Ainsi, l’ordre institutionnel possède-t-il intrinsèquement un potentiel de dégénérescence et peut-il être satisfaisant ? C’est là toute la difficulté et l’éternelle question qui s’impose à nous chaque fois que nous parlons organisation, structuration politique. Quelles formes collectives imaginer, quelle forme donner aux institutions, les institutions semblant s’imposer à nous une fois une certaine échelle ou forme collective franchie comme nous le rappelle très bien Durkheim. Comment réguler au mieux celles-ci en prévoyant leurs propres contre tendances ou tendances à la dégénérescence, en contrariant et empêchant les errements, les captures de pouvoir, en luttant continuellement contre la bureaucratisation pour augmenter toujours notre puissance politique (au sens ou l’entend Spinoza) ou qu’est-ce qu’une bonne institution s’il en est ? Beaucoup de questions pour peu de réponses évidemment si ce n’est un objectif vers lequel nous devons à notre sens toujours tendre : toujours placer nos organisations politiques sous la condition de l’égalité. Par égalité nous entendons émancipation, soit tout ce qui concourt à la dissolution de la domination dans l’élément du social ou la dissolution de tous les effets de qualité sociale conduisant certain·es à pouvoir s’adresser à d’autres comme à des inférieur.es. L’idéal de l’émancipation maximale, voilà plus que jamais ce que nous devons viser et ce qui nous permettra d’accroître notre puissance politique collective.
Comment capter à nouveau les énergies contestataires et accroître notre puissance politique collective ?

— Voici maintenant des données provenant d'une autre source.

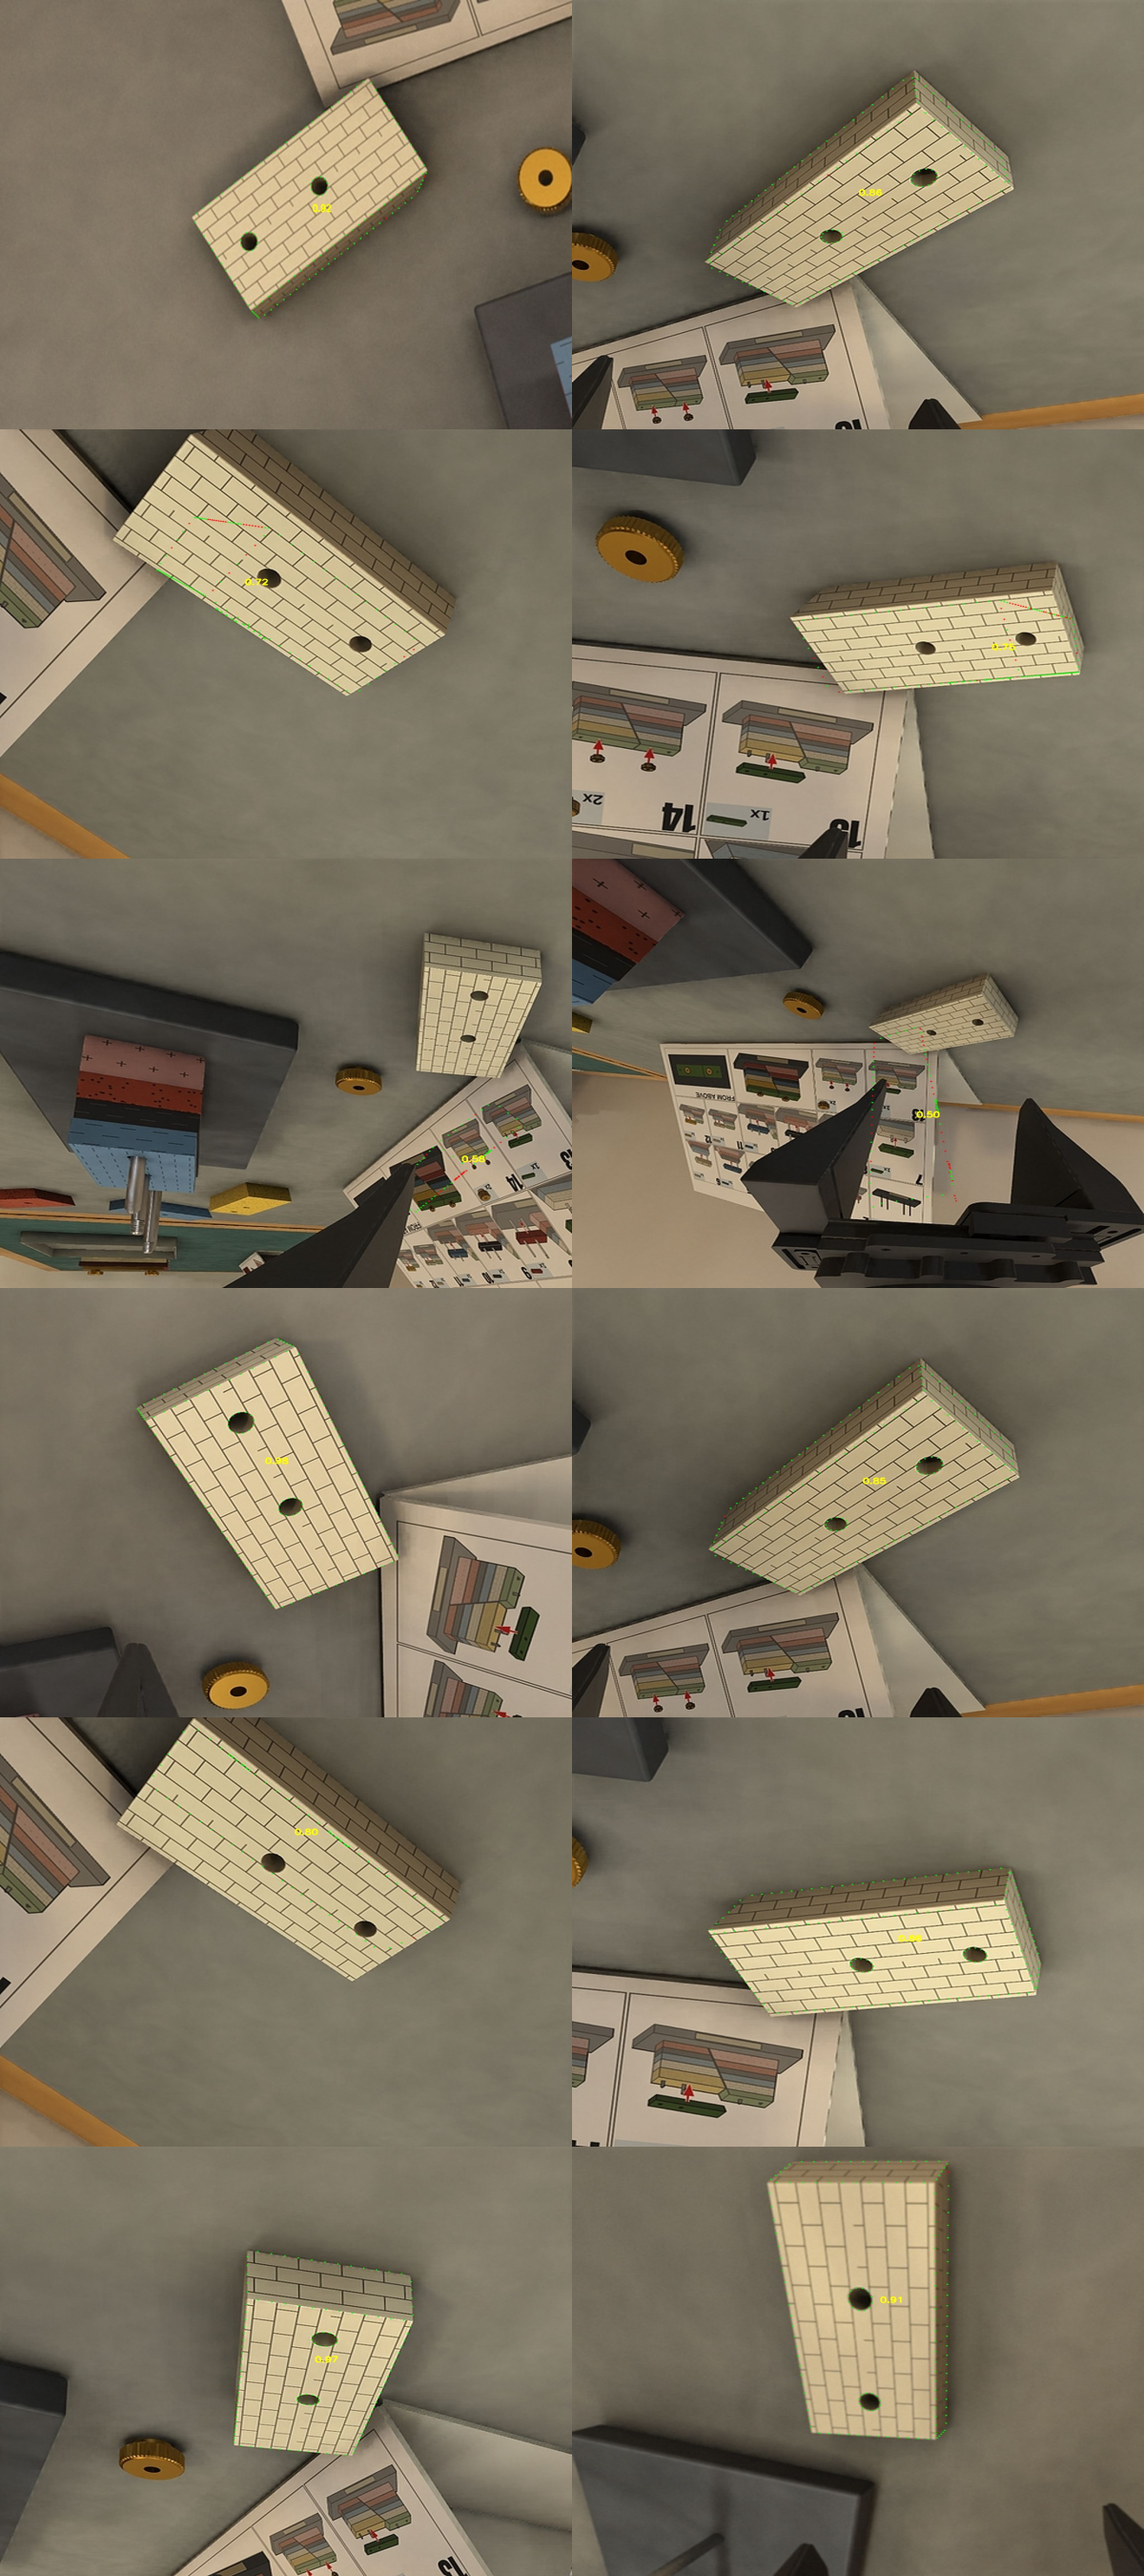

De la déconstruction perpétuelle de nos pratiques militantes
À travers les cieux, l’espace et le temps
De ce constat que nous faisons dans nos espaces militants, il ressort tout d’abord qu’au fil du temps nos pratiques militantes se sont solidifiées, figées pour ne pas dire ritualisées. Ces protubérances folkloriques militantes dénaturées, captées, nous les devons toutes à la fois à une certaine gauche bien-pensante, bourgeoise, responsable de cette confiscation et de ce dévoiement thématique mais aussi bien aux stratégies de la droite néolibérale, qui arrive encore et plus que jamais à brouiller, s’emparer de nombreux concepts ou pire à nous priver de certains mots (novlangue, lean management, green washing, etc). Le capitalisme se renouvelle sans cesse et s’adapte toujours à l’adversité et aux questions de son temps arrivant même à imposer son rythme. Il nous faut donc sortir de ce folklore militant, des formes traditionnelles d’action, pour non pas les opposer, ni les abandonner mais bien les réinterroger et ainsi sortir du rythme systématiquement imposé par le système.
Sur cette question d’espace de contestation et de rythme, la notion de temps est cruciale. Depuis des années, la gauche se pose en effet seulement en contre, en réaction, sur le fond comme sur la forme. Nous ne nous posons plus en stratèges, nous n’anticipons plus, nous réagissons en automates mécaniques, finissant même par légitimer, faute de mieux et par peur du pire, des cadres que nous voudrions transformer (l’exemple de la réforme des retraites est en cela criant). Si nous voulons à nouveau être victorieux.ses, il nous faudra alors redevenir pro-actif·ves et non défensif·ves, reprendre pied dans notre temps personnel, collectif, militant, professionnel et se le réapproprier, anticiper les luttes. À cette seule condition nous arriverons enfin à créer des conjonctures propices, cette intensification des luttes communes, cette mise en marche de la multitude “quand tous les pauvres s’y mettront”, préalable certain au moment d’échauffement, insurrectionnel si ce n’est révolutionnaire.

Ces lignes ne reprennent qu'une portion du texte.